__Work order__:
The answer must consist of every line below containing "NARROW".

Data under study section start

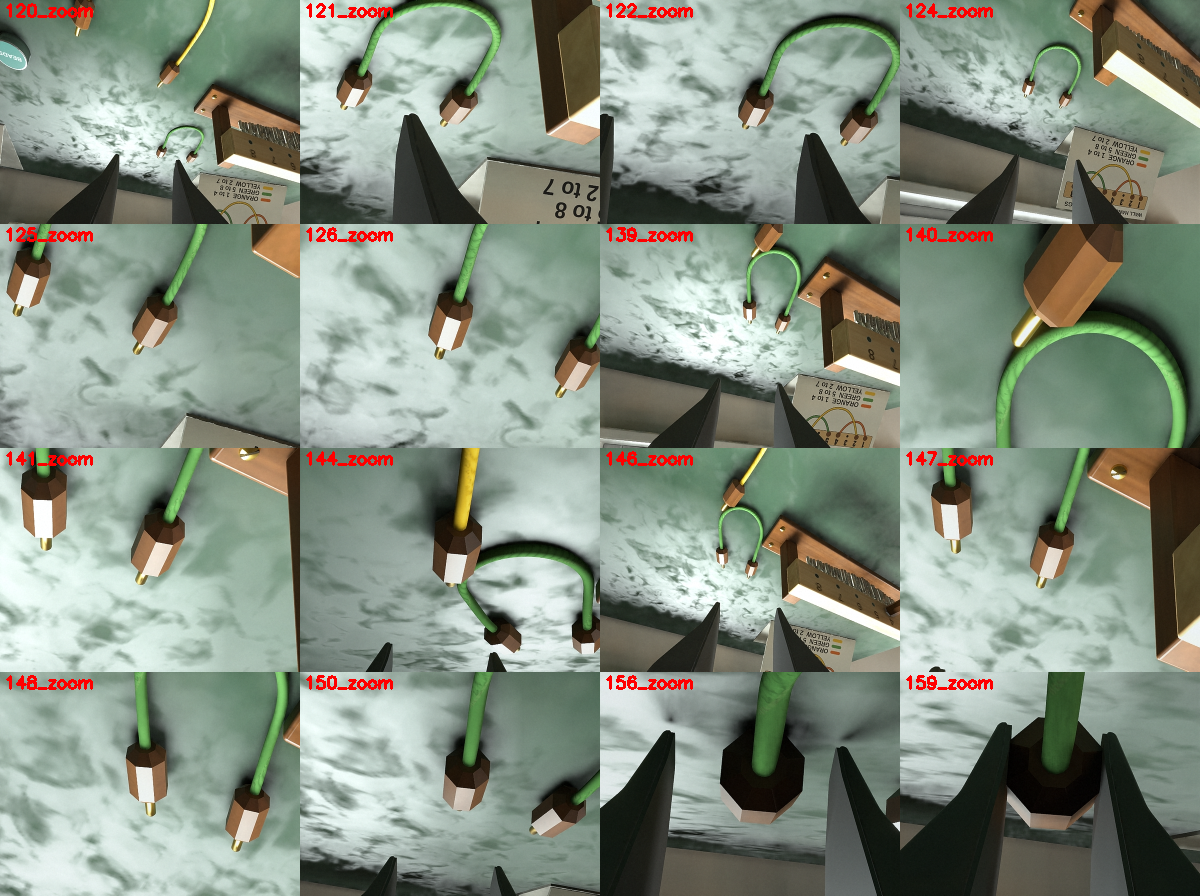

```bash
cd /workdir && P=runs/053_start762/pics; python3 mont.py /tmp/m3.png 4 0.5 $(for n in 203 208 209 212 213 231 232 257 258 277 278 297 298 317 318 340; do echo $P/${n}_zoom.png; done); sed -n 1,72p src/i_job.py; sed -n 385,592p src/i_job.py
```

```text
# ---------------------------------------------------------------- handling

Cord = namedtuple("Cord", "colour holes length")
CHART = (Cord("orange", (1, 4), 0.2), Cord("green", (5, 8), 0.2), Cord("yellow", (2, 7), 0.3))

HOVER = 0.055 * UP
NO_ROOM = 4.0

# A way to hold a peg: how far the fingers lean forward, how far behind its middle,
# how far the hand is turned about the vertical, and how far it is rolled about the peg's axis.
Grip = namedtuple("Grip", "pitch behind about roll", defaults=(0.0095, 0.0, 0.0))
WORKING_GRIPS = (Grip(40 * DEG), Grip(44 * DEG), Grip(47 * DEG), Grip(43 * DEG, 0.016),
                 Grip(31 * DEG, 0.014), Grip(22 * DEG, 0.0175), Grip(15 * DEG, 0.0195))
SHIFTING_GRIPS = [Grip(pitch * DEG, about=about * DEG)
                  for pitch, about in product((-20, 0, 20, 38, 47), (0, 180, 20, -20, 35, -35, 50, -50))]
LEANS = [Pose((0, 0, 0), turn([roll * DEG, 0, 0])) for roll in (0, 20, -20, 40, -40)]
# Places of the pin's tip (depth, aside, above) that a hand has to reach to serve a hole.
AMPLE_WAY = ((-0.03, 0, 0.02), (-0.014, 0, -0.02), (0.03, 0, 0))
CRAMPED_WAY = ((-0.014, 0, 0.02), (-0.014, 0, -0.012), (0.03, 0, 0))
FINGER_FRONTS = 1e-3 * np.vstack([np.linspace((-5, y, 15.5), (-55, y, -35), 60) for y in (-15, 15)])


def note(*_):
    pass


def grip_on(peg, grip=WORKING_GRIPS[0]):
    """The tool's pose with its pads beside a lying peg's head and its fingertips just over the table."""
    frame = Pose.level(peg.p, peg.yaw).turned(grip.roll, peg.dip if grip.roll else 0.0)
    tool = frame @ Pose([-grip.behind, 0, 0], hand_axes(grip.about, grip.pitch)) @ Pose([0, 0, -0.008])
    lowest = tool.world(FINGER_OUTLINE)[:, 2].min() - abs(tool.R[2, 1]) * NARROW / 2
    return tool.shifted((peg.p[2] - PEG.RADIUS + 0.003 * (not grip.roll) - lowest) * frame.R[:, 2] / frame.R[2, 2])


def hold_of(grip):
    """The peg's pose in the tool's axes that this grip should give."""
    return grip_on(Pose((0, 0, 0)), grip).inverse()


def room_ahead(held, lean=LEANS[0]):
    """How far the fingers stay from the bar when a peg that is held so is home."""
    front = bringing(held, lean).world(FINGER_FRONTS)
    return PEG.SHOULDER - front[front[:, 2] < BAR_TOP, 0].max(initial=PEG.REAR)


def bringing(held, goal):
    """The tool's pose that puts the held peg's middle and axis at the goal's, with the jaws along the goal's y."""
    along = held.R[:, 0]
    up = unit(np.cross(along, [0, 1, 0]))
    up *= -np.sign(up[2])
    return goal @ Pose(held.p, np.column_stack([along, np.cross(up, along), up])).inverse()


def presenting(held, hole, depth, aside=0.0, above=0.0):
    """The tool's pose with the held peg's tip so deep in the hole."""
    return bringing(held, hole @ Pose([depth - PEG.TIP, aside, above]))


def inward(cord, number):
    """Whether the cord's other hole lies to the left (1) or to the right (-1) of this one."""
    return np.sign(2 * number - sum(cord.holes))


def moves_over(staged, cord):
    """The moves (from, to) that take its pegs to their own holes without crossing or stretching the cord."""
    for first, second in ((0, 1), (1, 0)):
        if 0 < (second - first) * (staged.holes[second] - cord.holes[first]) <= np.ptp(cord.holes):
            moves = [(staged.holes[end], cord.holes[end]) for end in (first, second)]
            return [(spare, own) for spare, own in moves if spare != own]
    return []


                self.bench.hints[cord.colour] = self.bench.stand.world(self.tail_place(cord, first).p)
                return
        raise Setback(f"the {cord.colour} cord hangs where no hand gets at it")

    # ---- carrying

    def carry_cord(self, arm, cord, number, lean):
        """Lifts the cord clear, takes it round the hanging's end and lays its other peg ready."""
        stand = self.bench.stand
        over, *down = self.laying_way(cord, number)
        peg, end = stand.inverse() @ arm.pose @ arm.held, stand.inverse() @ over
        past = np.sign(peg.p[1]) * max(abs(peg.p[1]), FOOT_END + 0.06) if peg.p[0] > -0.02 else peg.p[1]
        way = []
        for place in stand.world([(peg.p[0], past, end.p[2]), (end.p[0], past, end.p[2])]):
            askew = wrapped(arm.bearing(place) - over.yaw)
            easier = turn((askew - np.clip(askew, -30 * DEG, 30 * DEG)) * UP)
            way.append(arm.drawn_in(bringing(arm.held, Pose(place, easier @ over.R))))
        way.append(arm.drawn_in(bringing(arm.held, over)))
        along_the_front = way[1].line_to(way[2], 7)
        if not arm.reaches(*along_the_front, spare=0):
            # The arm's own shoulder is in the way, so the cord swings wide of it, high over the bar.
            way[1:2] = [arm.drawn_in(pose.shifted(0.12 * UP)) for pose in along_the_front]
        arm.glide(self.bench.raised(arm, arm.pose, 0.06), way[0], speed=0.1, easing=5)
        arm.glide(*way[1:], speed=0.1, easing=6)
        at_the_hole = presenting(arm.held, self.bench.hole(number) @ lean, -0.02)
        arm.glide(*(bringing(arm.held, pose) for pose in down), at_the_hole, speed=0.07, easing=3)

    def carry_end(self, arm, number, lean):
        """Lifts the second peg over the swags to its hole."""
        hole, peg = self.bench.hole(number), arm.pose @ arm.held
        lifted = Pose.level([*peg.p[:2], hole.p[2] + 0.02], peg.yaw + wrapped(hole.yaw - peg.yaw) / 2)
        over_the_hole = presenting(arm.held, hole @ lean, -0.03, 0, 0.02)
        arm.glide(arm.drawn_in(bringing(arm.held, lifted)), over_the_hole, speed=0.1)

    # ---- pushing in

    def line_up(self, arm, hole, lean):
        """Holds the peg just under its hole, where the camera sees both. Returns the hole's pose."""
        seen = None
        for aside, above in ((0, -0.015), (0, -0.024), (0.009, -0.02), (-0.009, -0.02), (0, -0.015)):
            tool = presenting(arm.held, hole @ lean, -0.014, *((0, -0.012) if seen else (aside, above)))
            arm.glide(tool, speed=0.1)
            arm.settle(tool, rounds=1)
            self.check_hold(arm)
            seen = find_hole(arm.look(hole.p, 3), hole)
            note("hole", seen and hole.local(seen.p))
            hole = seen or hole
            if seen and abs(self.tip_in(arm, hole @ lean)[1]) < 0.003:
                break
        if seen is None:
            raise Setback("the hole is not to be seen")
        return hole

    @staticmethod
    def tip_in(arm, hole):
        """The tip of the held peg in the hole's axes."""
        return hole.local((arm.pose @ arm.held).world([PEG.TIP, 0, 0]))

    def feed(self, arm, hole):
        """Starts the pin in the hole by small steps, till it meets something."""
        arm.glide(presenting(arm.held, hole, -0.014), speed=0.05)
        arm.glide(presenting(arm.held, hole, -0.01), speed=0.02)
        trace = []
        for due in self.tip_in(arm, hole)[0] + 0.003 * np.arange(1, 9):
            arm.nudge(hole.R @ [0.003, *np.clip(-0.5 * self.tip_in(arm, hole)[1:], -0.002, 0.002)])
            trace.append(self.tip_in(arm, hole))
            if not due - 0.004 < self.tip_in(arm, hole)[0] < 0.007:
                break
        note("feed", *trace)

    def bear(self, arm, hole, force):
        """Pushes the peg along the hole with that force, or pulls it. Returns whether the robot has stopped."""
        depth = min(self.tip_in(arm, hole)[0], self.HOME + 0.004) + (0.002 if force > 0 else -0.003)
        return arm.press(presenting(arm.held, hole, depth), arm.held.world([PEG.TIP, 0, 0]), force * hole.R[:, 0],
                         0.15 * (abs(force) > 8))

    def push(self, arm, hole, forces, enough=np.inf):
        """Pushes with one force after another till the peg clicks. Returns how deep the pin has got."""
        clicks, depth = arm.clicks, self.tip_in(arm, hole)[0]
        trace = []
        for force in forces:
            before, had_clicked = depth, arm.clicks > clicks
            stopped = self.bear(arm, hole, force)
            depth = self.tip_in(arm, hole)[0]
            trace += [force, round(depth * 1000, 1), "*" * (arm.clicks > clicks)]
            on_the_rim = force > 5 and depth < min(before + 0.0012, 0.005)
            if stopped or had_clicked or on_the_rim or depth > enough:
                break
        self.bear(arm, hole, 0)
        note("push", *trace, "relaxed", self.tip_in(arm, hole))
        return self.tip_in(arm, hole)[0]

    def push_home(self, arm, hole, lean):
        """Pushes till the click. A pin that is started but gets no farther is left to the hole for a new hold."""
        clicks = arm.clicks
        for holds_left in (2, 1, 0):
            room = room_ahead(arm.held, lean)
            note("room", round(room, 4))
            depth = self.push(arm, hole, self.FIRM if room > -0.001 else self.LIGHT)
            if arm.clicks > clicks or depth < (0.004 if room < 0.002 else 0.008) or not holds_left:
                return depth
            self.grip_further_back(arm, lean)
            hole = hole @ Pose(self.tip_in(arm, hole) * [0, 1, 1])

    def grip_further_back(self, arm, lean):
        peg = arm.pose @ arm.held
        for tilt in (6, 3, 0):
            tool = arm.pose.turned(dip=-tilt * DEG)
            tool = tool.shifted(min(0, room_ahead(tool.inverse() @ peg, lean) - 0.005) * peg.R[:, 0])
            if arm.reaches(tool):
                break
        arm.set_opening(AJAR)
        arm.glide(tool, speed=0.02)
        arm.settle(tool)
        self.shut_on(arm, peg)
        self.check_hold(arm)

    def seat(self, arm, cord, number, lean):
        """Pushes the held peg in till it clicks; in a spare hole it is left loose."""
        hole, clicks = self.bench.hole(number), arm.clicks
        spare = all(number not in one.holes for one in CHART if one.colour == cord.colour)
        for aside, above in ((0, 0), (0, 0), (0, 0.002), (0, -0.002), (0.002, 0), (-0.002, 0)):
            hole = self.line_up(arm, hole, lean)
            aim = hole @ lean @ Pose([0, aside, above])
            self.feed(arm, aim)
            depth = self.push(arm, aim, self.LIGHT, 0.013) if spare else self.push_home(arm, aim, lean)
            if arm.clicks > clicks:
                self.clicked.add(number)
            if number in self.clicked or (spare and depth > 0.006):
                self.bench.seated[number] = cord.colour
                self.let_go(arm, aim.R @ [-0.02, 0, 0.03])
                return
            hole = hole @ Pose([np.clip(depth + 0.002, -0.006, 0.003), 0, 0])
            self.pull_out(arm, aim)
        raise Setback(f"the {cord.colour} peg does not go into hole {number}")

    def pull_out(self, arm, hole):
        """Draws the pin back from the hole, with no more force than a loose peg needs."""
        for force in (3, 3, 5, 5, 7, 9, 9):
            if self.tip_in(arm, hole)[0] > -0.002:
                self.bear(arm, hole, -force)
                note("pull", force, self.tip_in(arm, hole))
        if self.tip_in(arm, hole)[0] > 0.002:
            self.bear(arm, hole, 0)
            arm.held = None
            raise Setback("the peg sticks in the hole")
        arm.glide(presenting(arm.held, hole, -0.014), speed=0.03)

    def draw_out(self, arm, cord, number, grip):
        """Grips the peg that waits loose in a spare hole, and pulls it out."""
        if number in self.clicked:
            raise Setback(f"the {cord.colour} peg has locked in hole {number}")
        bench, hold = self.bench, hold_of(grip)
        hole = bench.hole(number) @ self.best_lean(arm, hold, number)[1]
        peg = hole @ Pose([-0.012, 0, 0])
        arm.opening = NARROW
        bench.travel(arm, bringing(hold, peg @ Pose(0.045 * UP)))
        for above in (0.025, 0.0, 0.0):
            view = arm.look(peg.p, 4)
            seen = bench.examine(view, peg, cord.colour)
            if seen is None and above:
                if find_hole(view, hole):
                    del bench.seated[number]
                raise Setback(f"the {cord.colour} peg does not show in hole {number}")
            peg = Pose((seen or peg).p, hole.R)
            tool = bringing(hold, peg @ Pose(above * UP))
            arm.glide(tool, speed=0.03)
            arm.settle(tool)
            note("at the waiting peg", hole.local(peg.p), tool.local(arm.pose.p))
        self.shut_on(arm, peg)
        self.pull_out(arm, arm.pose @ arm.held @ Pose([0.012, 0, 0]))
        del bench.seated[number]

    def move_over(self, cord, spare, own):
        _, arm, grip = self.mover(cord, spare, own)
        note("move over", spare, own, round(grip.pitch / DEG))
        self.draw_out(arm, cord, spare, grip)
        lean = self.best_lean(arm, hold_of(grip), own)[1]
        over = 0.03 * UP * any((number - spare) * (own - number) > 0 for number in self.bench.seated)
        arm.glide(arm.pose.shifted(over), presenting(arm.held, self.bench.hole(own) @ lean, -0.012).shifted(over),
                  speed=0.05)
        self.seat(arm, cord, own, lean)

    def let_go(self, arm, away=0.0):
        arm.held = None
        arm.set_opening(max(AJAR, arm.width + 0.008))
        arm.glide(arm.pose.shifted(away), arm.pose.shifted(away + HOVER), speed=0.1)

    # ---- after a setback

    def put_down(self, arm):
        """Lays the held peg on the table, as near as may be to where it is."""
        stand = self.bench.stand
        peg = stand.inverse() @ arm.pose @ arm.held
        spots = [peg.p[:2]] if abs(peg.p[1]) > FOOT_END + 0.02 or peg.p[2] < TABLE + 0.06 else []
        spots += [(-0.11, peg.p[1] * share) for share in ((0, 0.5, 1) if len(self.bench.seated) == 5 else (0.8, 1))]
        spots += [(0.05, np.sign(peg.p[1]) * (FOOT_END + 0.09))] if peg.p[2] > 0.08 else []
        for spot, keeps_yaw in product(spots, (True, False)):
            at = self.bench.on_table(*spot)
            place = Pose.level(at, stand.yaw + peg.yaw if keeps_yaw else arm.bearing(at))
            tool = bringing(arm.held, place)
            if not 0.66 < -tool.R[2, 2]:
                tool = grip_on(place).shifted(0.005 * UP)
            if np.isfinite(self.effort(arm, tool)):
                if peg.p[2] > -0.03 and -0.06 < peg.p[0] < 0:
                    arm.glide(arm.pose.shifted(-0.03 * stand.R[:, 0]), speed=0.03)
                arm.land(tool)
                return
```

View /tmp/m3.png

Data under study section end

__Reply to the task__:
    lowest = tool.world(FINGER_OUTLINE)[:, 2].min() - abs(tool.R[2, 1]) * NARROW / 2
        arm.opening = NARROW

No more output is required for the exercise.